Michael was, to say the least, out of the ordinary—miles out. Somewhere that leaves ordinary far behind. But to be such a distance from ordinary obviously makes you a singular sort of person. And Michael certainly was that. Peerless, unlike any other, uncommon.

  Michael was so distinctively “other.” He possessed qualities that very few others could lay claim to. Some qualities that few would wish for, but others that to some would seem blessed. He could move—and move others—like no other. He altered any room he was in. Which could not only make someone want to be in those rooms but perhaps also want to stay out.

  One weekend, Billie and I were invited to Neverland, Michael’s ranch somewhere north of L.A. We weren’t invited by Michael, but by Arnie. Michael had loaned Arnie his house for the weekend so he could have people up there to celebrate his birthday.

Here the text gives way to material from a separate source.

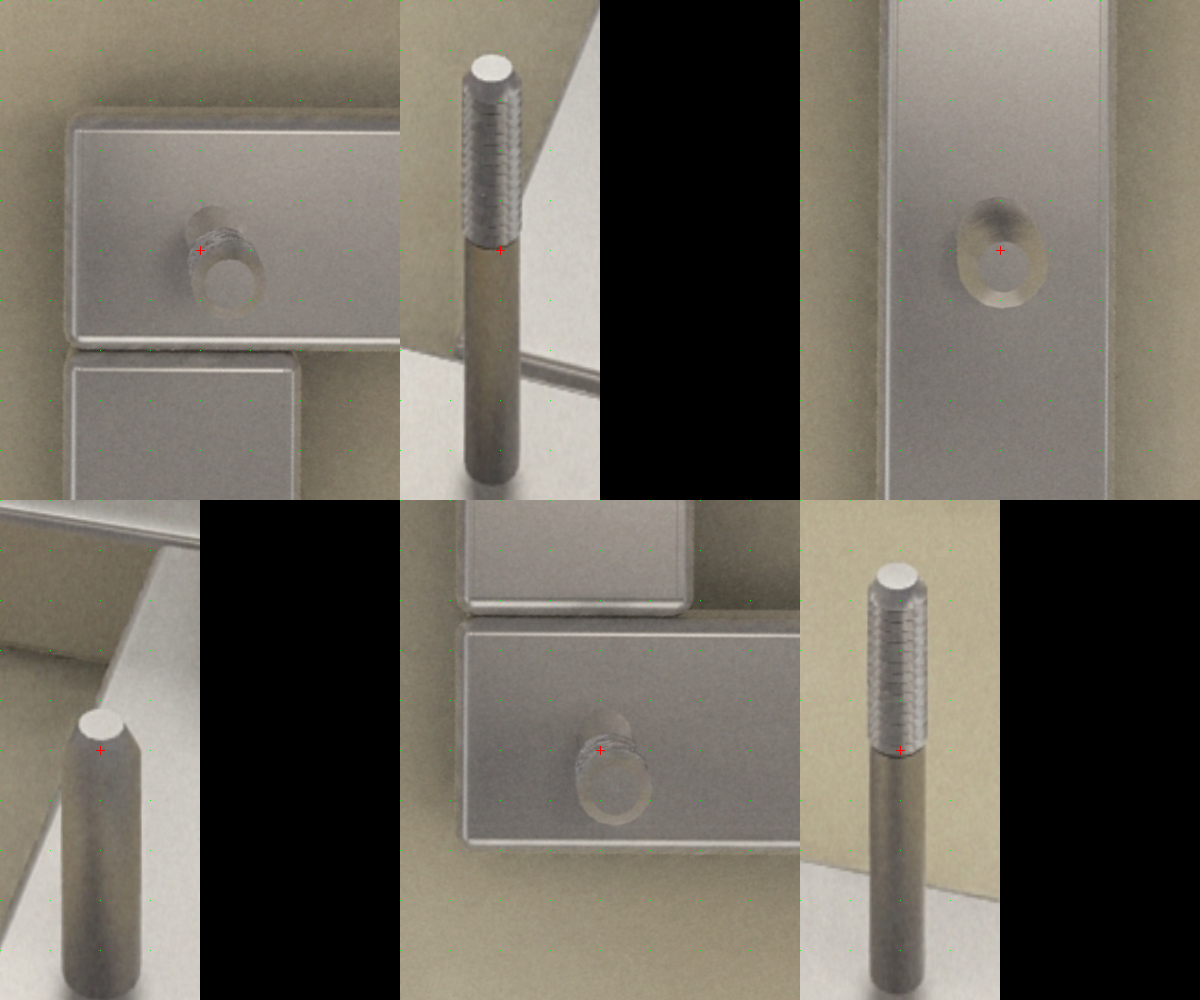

So it was Billie and myself and one of her five-year-old friends from school and Arnie and his lover, plus an assortment of Arnie’s overweight gay male buddies (called “bears” by the “community,” as it were). Arnie is a big man himself, and he likes to surround himself with other similarly fleshy bears of a feather.

  So we gathered in Michael’s vast manicured acreage, on which was ensconced a neat cluster of guest houses, complete with their own little Neverland bars of soap, which I naturally coveted, stole, and then promptly lost. (How often I have thought of that soap, how I could have showed it off to friends, and maybe even have made a little Michael Jackson soap altar with a little spotlight shining on it in kind of a solemn circle causing the soap to alternately shine and glow.)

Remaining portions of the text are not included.